Récemment, j’ai lu un article « sérieux », recommandé par un ami, dans le journal satirique français Charlie Hebdo. Charb, le rédacteur en chef du journal expliquait dans cet article pourquoi son journal ne sera jamais distribué sur l’Ipad d’Apple. Ses arguments reposaient principalement sur l’hypothétique censure de ses publications par Apple qui se réserve le droit de ne pas distribuer n’importe quel contenu qui ne s’accorde pas avec la ligne de conduite de la compagnie californienne.

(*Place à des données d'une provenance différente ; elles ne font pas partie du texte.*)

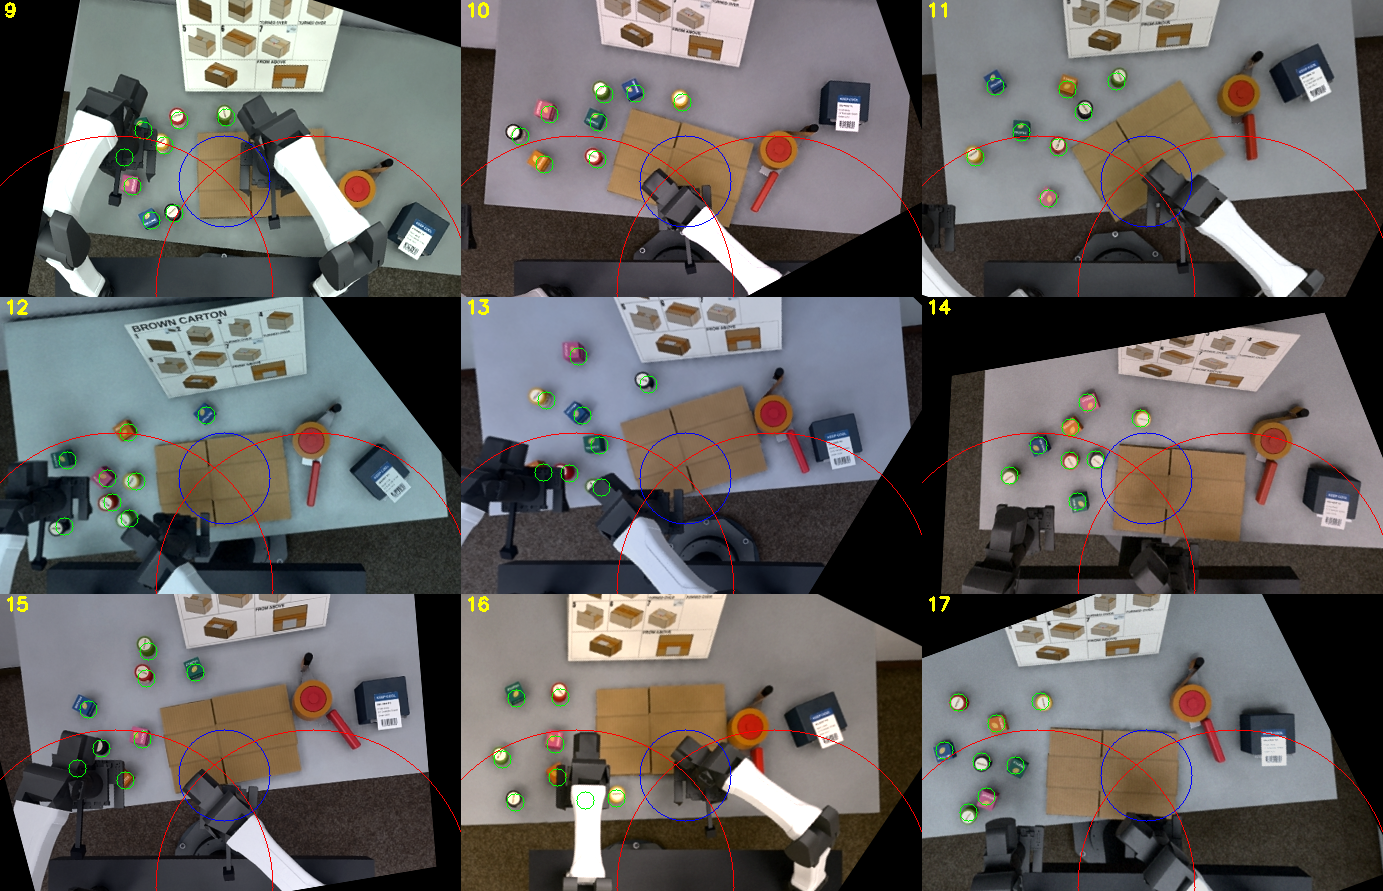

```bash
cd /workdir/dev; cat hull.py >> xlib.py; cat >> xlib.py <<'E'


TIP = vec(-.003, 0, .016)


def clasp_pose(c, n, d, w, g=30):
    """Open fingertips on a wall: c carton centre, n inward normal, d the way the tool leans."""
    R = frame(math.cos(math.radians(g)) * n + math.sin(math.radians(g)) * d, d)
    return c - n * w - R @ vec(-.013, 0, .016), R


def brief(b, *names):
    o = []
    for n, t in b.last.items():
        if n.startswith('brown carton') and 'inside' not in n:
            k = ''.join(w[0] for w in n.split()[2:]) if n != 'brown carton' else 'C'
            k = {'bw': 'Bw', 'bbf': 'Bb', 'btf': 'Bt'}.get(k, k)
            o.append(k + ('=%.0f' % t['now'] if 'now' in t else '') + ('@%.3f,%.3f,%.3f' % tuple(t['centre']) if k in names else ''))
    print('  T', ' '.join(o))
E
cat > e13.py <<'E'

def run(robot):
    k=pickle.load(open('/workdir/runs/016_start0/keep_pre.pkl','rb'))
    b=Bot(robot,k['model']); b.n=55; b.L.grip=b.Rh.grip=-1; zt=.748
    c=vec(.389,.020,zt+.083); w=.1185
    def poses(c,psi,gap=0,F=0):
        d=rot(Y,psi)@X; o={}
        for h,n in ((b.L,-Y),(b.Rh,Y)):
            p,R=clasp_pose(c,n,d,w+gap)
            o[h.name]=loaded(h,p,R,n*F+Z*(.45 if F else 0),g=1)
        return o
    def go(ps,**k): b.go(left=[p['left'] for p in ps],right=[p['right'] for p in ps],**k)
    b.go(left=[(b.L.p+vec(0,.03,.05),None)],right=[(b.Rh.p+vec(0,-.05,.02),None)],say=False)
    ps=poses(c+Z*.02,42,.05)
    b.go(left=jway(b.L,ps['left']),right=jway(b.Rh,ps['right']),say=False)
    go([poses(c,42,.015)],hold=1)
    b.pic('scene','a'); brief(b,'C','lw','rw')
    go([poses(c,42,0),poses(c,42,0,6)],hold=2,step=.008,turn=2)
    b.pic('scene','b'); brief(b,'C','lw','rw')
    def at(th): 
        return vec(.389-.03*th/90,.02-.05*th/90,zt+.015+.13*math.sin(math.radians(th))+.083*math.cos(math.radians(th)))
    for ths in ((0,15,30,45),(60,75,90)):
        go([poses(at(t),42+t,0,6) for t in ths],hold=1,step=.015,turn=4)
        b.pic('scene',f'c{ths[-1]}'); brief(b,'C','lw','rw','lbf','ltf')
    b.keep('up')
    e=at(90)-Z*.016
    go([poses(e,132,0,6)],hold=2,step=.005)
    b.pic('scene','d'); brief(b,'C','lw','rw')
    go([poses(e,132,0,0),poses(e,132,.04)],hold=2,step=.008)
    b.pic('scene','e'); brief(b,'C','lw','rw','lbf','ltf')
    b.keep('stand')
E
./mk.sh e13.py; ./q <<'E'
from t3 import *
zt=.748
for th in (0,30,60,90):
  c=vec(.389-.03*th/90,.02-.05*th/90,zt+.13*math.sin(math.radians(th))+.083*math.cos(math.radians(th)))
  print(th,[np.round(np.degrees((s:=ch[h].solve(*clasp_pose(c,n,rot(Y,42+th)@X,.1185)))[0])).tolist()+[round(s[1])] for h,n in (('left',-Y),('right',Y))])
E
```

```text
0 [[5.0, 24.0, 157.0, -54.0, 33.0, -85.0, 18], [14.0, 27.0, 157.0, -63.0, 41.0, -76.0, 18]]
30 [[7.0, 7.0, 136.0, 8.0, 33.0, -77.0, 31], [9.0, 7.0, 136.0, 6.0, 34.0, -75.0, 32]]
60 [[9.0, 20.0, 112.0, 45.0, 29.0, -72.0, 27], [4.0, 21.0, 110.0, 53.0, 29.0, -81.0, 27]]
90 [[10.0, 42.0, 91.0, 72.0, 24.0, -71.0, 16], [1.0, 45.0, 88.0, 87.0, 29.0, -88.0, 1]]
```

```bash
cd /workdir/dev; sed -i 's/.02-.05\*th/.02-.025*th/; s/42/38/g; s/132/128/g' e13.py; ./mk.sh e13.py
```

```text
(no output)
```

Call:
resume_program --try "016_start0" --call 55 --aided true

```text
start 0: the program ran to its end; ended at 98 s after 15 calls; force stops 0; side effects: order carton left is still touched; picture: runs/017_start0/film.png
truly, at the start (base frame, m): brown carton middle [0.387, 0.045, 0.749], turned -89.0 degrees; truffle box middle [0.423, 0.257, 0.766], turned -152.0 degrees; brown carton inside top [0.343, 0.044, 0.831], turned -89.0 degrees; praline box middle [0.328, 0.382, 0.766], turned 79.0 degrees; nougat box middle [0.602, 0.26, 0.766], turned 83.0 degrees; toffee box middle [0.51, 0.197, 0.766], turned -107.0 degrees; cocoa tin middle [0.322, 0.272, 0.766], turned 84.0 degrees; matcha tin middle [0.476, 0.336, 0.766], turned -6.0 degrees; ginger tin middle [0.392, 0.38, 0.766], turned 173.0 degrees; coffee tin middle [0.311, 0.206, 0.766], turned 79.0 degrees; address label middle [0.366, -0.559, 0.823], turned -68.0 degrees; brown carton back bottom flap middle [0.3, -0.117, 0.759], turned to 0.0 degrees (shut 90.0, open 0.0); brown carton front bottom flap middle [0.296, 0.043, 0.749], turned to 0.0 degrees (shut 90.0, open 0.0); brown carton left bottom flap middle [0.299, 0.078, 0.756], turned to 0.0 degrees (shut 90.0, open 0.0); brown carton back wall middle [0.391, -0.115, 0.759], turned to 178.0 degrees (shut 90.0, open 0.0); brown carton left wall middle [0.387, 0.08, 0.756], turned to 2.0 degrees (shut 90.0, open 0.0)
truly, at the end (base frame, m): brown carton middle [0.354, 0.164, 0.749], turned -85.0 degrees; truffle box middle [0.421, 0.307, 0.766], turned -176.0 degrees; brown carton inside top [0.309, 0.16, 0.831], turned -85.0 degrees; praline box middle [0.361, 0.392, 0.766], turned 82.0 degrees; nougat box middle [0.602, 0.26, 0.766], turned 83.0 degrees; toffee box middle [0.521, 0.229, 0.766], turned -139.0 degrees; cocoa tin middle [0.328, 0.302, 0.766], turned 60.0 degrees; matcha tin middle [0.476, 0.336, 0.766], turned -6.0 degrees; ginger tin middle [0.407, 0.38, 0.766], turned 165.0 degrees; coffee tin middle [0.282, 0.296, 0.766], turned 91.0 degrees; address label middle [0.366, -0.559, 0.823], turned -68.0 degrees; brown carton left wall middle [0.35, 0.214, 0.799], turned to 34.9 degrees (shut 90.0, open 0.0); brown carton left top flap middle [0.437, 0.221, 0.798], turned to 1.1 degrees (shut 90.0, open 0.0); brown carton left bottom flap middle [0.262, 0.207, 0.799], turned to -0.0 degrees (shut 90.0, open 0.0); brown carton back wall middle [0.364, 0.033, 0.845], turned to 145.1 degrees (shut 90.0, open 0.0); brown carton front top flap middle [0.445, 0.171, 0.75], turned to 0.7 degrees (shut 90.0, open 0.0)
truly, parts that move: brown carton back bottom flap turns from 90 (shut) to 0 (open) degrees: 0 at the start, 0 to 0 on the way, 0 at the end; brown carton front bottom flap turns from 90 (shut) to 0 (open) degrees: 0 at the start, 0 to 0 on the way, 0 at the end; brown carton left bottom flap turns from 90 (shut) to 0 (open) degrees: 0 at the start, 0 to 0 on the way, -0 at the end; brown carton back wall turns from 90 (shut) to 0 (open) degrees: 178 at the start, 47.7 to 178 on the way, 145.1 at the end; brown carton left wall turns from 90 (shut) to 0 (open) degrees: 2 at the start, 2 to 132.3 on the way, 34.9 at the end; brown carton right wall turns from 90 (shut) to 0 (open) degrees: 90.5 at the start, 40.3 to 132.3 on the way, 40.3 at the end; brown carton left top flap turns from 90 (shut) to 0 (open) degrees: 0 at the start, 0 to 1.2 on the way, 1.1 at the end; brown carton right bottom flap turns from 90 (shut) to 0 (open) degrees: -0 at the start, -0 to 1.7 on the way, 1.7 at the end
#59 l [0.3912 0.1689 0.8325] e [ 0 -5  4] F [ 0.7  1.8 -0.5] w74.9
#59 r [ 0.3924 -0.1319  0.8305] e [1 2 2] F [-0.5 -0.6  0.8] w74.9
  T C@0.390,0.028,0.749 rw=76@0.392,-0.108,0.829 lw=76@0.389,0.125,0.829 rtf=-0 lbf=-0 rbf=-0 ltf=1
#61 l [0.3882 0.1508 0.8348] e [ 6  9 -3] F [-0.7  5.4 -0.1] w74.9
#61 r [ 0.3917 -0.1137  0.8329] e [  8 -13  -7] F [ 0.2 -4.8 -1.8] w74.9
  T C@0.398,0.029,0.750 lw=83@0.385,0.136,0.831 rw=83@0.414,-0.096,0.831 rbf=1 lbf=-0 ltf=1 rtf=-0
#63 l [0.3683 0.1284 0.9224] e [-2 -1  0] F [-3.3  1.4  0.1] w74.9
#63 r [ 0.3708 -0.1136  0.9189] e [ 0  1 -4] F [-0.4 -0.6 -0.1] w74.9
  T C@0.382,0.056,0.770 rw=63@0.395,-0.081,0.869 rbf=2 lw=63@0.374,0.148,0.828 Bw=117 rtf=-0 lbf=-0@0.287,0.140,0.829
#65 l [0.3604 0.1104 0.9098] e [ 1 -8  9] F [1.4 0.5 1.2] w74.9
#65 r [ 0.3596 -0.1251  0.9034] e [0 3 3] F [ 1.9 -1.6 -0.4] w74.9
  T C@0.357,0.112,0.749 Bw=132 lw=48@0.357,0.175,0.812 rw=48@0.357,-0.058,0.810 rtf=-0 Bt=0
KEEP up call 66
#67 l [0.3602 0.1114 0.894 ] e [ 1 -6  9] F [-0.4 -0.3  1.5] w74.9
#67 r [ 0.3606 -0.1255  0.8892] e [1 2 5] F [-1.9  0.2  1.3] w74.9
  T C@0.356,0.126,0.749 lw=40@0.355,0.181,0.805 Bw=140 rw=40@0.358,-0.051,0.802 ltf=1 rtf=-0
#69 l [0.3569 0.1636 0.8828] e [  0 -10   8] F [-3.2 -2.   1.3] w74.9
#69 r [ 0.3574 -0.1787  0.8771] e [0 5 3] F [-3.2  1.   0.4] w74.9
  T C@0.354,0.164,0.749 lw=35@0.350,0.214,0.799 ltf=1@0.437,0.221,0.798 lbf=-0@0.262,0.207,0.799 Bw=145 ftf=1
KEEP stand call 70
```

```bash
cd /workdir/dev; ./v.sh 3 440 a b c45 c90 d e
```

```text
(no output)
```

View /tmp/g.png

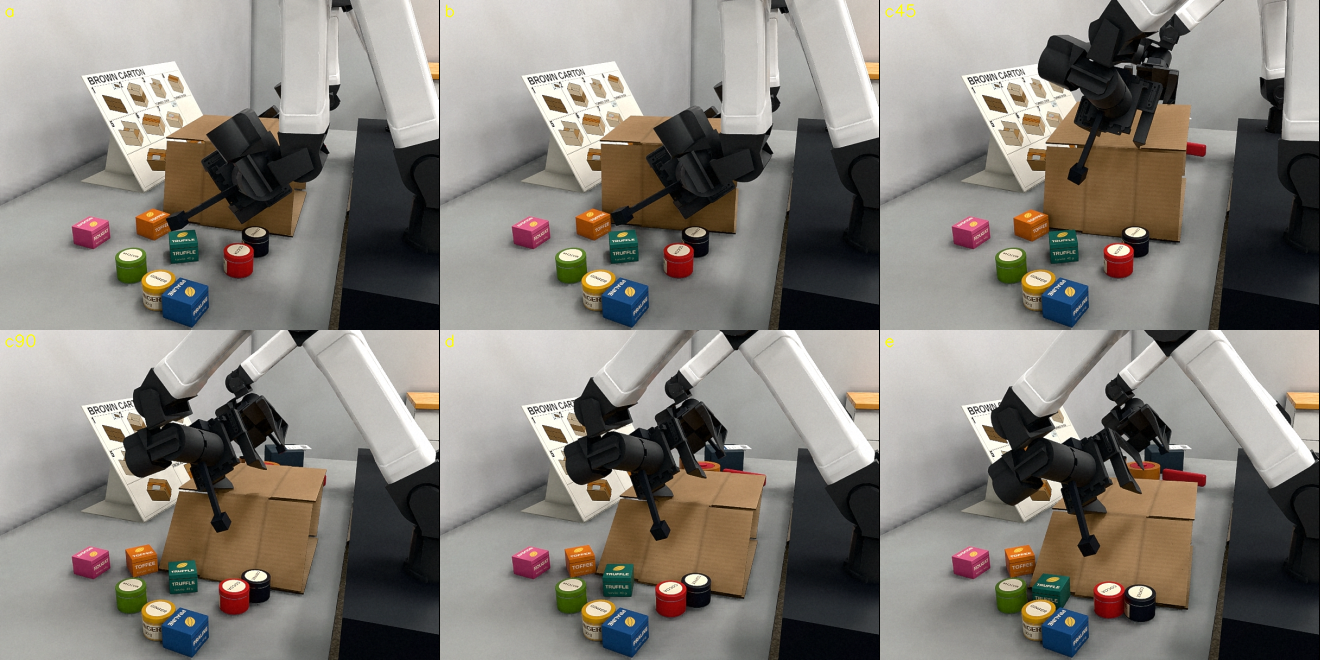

A titre personnel, c’était la première fois que je lise quelque chose dans ce journal. Je n’ai jamais parcouru Charlie Hebdo depuis sa publication des caricatures de Mohamed. Bien entendu, cette décision n’est qu’un reflet d’une opinion personnelle. Plusieurs personnes ne voient pas d’inconvénient à la publication de ce type de contenu, ou, même si elles s’y opposent, ne prendraient pas la même décision que celle que j’ai prise. Bien entendu, je porte du respect à ces opinions, sans toutefois y adhérer.

Dans le même registre, ma recherche d’information s’effectue dans plusieurs sources journalistiques, en ligne ou en format papier « classique ». Je peux lire Lefigaro comme Libération mais essaie à chaque fois de distinguer entre l’information et l’opinion de l’auteur et j’interprète selon mes orientations idéologiques ou politiques. Je continue à lire ces sources tant que je considère qu’elles ne me portent pas une offense (à mes principes ou fondamentaux). Des personnes qui appartiennent à l’extrême droite ou de l’extrême gauche ne lisent absolument aucun mot de Libération ou LeFigaro respectivement.

Ce petit récit à propos de lecture, fait part de trois types de censures : le premier concerne la “censure personnelle”, où une personne s’interdit certaines sources d’information. Le deuxième type de censure est celui de l’auteur ou ce qu’on appelle l’auto-censure, il s’agit de la censure d’un auteur (ou d’une source) quand il ne produit pas un contenu qui peut créer des polémiques ou qui peut être choquant (et donc générer des censures personnelles de la source) pour des lecteurs. Le troisième type est la censure du distributeur, évoqué dans les premières lignes. Il s’agit de la censure que pourrait exercer Apple si le producteur ne s’est pas auto-censuré.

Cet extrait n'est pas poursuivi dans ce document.